Posable Heroes

By DragonAttack

Last week I was a little disgruntled, mostly because of the current state of music news. On top of that, I had the first draft of my Eagles item to deal with. It sucked. I know first drafts aren't supposed to be perfect, but this one barely had promise. I thought I was going to have to scrap it and I was super ticked because I had written the full article including album breakdown. It was technically complete but it also completely sucked. I rewrote it and it turned out okay, but at the time I was not happy about the idea of tackling the job.

And then I got the email. Sitting in my inbox was an email titled Chubby Checker, Syd Barrett, action figures.

Yes! The Duff sisters might be getting all the press, but no one knows how to write an email like my readers. I couldn't stay mad about my bad Eagles-writing skills when there was mail like that waiting for me. There was no chance that this email could be bad, not with a title like that. The only question in my mind was, were these three separate topics? Or was there some sort of news item that covered Chubby Checker, Syd Barrett, and action figures? As it turns out, it was a little from Column A and a little from Column B. The part from Column B has to wait for another day but for now enjoy the scoop from Column A.


When I found the Chubby Checker story, I could not restrain the urge to tell you something you may well already know: Chubby is now marketing a line of posable Chubby Checker action figures. This could change many, many things.

Nazz


I was sort of wondering what he meant when he said he found the Chubby Checker story. I was like, which one? There have got to be at least twenty by now. It doesn't matter though, and you know why.

Chubby! Checker! Action! Figures!

He didn't include a link or news story or anything, so I was left to my own devices and that didn't work out so well. When I searched for Chubby Checker action figures I turned up collectable type sites, places that happen to sell both LPs and action figures. After my first search I quit trying. Nothing makes me feel defeated faster than trying to find information on the Internet. It's not one of my skills, nor is it a skill I care to develop. If I really need something I will ask CEB to find it for me. He is a wily Internet searcher and once spent the greater part of an afternoon sending me pictures of Bruce Dickinson. I only needed one! He is de-luxe.

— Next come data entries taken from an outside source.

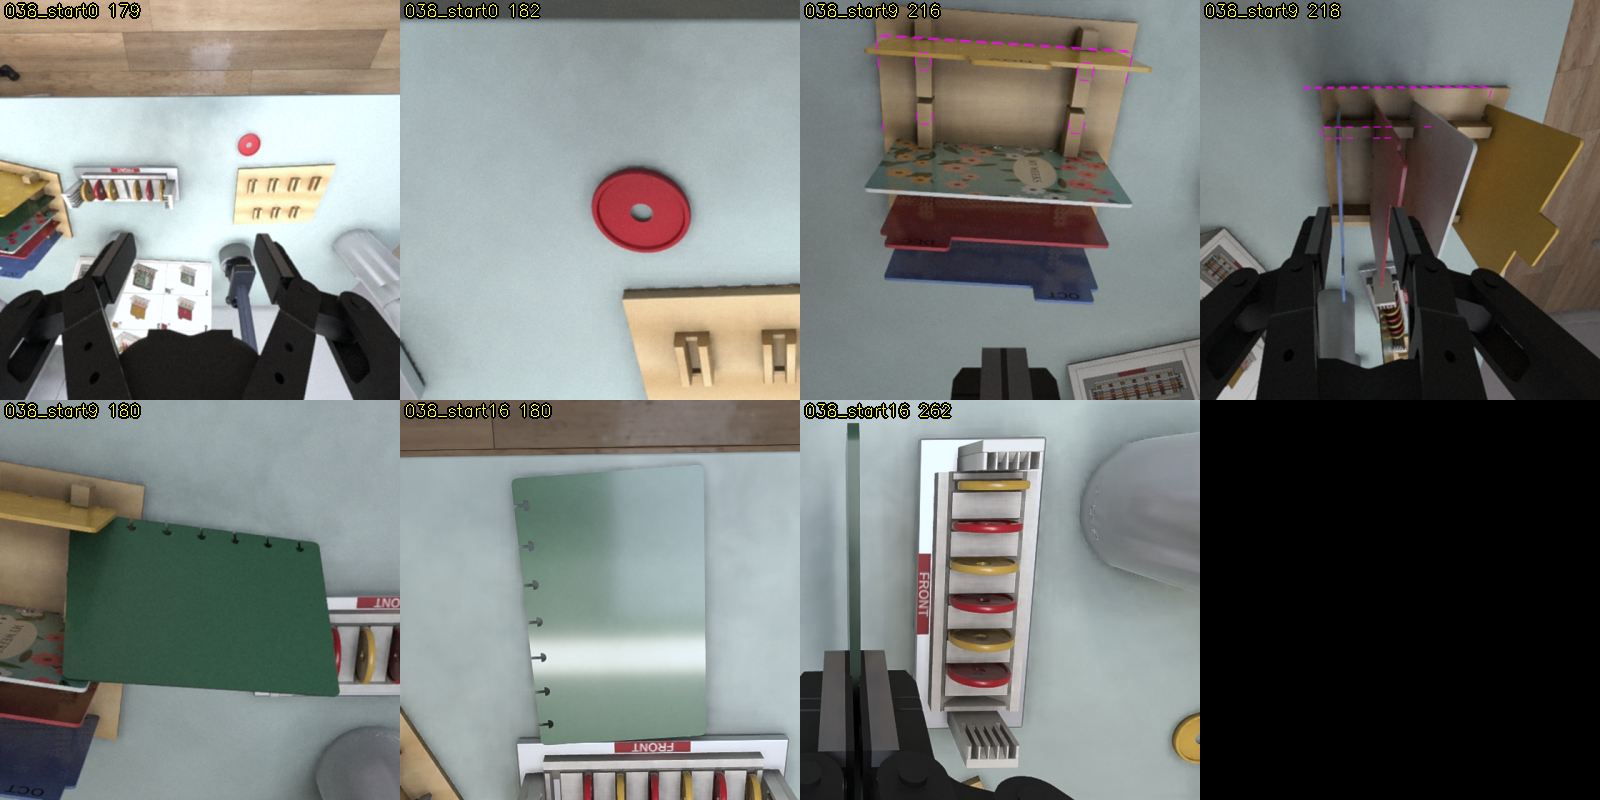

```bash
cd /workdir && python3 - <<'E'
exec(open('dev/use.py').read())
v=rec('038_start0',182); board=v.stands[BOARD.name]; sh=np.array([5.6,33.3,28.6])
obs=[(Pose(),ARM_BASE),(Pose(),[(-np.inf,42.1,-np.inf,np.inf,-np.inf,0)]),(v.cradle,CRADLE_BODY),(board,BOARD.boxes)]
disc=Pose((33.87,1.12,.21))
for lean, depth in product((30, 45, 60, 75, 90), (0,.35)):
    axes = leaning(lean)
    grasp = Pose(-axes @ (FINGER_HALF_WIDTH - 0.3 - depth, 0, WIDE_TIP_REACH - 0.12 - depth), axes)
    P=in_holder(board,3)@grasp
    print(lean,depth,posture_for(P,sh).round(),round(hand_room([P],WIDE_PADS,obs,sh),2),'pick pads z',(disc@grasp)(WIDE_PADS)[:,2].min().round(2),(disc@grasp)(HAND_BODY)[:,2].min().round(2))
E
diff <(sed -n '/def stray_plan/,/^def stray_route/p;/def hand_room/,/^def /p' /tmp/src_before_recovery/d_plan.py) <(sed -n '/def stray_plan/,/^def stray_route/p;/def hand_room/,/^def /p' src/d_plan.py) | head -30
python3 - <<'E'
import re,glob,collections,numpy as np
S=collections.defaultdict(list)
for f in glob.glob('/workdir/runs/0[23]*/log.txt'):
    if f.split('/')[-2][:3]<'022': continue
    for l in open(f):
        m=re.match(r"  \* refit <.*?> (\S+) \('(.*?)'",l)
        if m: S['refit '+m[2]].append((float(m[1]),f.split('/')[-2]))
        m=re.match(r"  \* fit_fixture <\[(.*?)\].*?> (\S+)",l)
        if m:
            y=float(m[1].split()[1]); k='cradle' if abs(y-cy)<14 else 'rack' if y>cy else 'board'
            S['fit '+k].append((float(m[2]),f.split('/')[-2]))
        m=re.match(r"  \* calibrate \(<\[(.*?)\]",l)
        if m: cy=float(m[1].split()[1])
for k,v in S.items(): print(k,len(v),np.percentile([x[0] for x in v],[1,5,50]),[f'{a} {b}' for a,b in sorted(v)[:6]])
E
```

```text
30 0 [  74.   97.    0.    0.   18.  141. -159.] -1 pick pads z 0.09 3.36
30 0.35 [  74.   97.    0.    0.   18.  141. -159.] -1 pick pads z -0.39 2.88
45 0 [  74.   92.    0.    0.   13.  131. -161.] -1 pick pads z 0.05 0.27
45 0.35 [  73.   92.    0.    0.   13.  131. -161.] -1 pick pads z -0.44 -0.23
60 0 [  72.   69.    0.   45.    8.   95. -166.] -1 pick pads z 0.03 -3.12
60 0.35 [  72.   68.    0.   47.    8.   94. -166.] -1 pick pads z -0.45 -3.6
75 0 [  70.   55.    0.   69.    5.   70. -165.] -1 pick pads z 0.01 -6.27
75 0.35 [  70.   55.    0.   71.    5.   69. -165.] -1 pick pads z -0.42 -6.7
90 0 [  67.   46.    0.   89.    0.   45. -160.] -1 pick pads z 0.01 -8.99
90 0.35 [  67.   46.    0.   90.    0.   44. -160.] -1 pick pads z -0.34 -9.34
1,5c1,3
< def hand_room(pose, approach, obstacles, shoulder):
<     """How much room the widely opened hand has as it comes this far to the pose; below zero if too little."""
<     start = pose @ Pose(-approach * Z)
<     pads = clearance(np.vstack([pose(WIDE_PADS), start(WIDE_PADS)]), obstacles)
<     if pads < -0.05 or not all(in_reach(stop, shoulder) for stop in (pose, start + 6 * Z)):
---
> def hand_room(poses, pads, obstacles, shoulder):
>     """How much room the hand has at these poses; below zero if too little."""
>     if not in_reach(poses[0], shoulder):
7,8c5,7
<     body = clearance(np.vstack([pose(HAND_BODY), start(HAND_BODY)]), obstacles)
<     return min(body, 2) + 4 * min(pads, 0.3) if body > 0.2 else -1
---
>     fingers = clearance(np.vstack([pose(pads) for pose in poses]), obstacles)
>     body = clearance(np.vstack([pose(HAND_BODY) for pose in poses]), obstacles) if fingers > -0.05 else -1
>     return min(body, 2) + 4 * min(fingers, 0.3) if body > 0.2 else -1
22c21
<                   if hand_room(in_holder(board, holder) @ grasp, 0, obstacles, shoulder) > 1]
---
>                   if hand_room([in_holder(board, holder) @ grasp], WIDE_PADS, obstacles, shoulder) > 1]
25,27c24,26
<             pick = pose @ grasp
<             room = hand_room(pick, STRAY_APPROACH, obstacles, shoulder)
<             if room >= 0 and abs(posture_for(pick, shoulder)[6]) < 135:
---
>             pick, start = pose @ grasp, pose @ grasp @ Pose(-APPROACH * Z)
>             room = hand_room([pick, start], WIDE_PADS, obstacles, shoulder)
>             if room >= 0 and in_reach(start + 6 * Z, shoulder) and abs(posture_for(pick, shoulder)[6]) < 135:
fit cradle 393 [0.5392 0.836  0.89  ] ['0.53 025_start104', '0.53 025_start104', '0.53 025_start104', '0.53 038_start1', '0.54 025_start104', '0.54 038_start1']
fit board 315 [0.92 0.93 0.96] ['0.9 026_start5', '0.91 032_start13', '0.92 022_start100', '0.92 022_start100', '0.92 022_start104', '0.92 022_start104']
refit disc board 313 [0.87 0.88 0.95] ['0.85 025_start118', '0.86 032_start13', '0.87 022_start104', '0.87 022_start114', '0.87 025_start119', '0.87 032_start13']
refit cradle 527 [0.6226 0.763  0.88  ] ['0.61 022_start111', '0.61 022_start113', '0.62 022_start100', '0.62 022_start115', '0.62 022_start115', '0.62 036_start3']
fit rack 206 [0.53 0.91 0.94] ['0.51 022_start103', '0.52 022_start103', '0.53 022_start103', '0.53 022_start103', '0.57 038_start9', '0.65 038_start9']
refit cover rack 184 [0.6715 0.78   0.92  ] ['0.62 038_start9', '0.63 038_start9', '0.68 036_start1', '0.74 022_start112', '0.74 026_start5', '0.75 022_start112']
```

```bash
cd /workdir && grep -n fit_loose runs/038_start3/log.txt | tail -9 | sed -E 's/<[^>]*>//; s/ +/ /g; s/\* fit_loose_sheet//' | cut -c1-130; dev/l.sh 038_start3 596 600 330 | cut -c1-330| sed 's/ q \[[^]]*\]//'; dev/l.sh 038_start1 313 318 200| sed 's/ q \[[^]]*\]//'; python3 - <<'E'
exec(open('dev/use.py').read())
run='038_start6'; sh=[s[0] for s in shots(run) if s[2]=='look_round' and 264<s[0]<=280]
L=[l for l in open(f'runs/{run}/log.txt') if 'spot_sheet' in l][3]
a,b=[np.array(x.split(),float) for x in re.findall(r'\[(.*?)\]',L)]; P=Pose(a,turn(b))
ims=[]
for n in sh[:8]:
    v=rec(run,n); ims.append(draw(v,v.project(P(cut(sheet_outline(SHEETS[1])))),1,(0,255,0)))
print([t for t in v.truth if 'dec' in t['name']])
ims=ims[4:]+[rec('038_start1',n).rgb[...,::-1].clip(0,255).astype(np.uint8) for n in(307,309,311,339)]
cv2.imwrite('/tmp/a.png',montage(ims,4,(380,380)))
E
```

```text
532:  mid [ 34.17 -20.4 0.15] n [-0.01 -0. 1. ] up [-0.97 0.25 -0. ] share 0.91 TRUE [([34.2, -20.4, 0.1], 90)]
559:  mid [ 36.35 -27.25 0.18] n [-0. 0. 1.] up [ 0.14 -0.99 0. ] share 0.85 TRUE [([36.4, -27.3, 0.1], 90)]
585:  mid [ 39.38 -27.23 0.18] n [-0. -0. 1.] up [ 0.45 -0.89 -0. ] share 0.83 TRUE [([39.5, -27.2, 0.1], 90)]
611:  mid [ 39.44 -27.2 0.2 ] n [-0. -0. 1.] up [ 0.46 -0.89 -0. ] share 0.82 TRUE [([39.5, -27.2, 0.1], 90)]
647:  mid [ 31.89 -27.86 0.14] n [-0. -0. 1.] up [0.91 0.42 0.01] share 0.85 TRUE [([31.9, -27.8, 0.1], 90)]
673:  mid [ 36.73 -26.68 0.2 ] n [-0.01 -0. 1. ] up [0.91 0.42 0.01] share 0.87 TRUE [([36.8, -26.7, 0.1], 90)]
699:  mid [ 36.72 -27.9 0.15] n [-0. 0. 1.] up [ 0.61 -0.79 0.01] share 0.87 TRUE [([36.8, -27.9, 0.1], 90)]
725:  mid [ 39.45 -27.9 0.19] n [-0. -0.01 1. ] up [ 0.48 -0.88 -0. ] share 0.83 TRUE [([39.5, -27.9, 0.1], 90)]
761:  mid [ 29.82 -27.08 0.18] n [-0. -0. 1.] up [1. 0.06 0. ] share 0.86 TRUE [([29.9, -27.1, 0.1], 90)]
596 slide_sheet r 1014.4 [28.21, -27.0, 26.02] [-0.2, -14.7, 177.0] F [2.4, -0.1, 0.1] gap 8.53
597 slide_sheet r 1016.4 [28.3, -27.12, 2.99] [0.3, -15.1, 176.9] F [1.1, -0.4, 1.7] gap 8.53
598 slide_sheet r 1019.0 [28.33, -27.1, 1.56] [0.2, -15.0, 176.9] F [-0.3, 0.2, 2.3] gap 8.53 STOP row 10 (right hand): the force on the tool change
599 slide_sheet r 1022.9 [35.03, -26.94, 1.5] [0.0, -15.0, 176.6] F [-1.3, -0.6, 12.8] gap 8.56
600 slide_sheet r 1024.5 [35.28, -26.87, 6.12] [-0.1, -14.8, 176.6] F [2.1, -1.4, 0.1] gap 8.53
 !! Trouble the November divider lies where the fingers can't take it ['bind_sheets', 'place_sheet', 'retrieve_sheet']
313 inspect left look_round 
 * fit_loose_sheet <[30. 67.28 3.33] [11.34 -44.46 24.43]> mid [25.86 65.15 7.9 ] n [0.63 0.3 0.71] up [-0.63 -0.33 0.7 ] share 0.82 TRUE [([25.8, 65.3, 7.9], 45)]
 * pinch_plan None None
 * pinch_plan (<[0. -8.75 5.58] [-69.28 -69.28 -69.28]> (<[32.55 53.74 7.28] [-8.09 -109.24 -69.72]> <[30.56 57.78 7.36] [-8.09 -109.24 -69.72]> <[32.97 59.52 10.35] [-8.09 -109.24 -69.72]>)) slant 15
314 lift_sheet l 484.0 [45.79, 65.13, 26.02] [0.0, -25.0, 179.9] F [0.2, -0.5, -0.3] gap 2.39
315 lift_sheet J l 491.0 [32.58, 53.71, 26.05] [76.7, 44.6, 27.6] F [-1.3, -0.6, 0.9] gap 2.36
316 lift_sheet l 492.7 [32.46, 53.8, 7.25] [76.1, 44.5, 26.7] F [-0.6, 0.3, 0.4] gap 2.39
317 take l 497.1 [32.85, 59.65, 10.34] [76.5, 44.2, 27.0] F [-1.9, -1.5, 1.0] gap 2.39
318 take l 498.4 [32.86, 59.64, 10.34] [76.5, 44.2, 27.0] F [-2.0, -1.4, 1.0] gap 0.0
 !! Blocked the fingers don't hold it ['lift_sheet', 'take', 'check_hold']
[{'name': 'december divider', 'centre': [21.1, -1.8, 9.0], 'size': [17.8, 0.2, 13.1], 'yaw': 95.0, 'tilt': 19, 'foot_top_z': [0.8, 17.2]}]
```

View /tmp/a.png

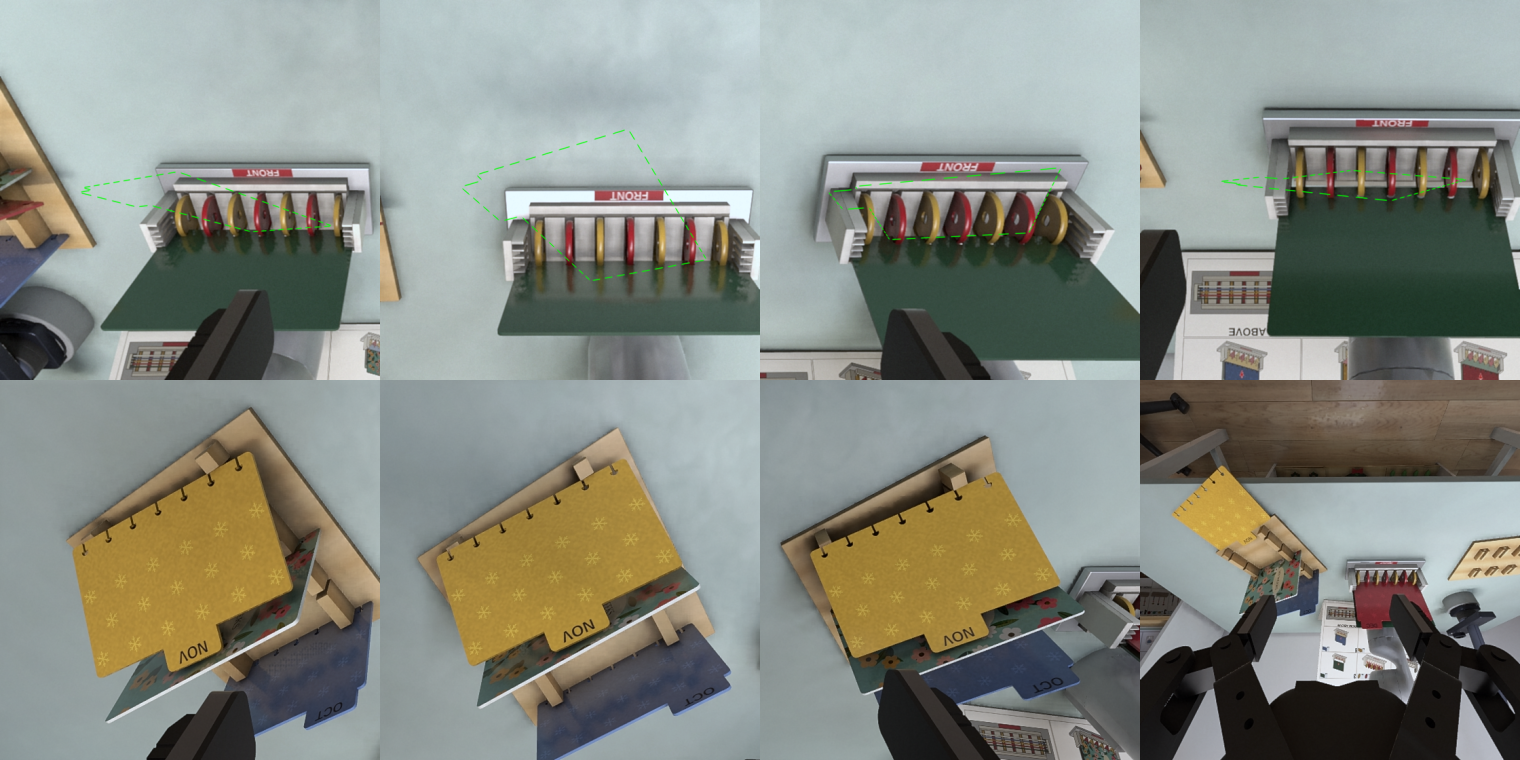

Speaking of CEB, as soon as I learned of the Chubby Checker action figures I sent him the news. He was also pleased with this development.

CEB: Can you pose the action figure with delicious meat snacks?

Me: Nothing is stopping me from buying a Chubby Checker doll and posing it with meat. And posting the photos.

CEB: Please say that it comes with a camel colored jumpsuit. And maybe another action figure of a website reporter following the Chubby doll's every move.

Me: I have all of my Star Wars action figures. "Chubby meets Jabba The Hutt" "Chubby Flies An X-Wing" We can have the reporter played by Princess Leia. Or Barbie, because then she will be twice as tall and can crush him. "The Historic Meeting Between Chubby Checker and Ginger Spice."

Not that I want the Chubby Checker doll to be crushed by Barbie, maybe they can just have a tea party instead. (Geoff Tate not included). Or I could enlist Barking Kitty to play Catzilla and Chubby Checker will have to either flee from Catzilla or hold his ground and use a meat snack as a weapon in the fight against Catzilla. I guess if Chubby is flying an X-Wing he doesn't have to worry about Catzilla.

Unless of course he's not action figure sized. Those old Star Wars toys are what, four inches tall? Modern collectable dolls are always taller than that. He wouldn't fit into the spacecraft! I would have to build a custom spaceship for Chubby Checker using a shoebox. Although if I'm starting cardboard construction for the Chubby Checker doll, I should probably skip the spaceship and just build him a soda fountain. A special soda fountain, where it is always 1960 and The Twist is always number one.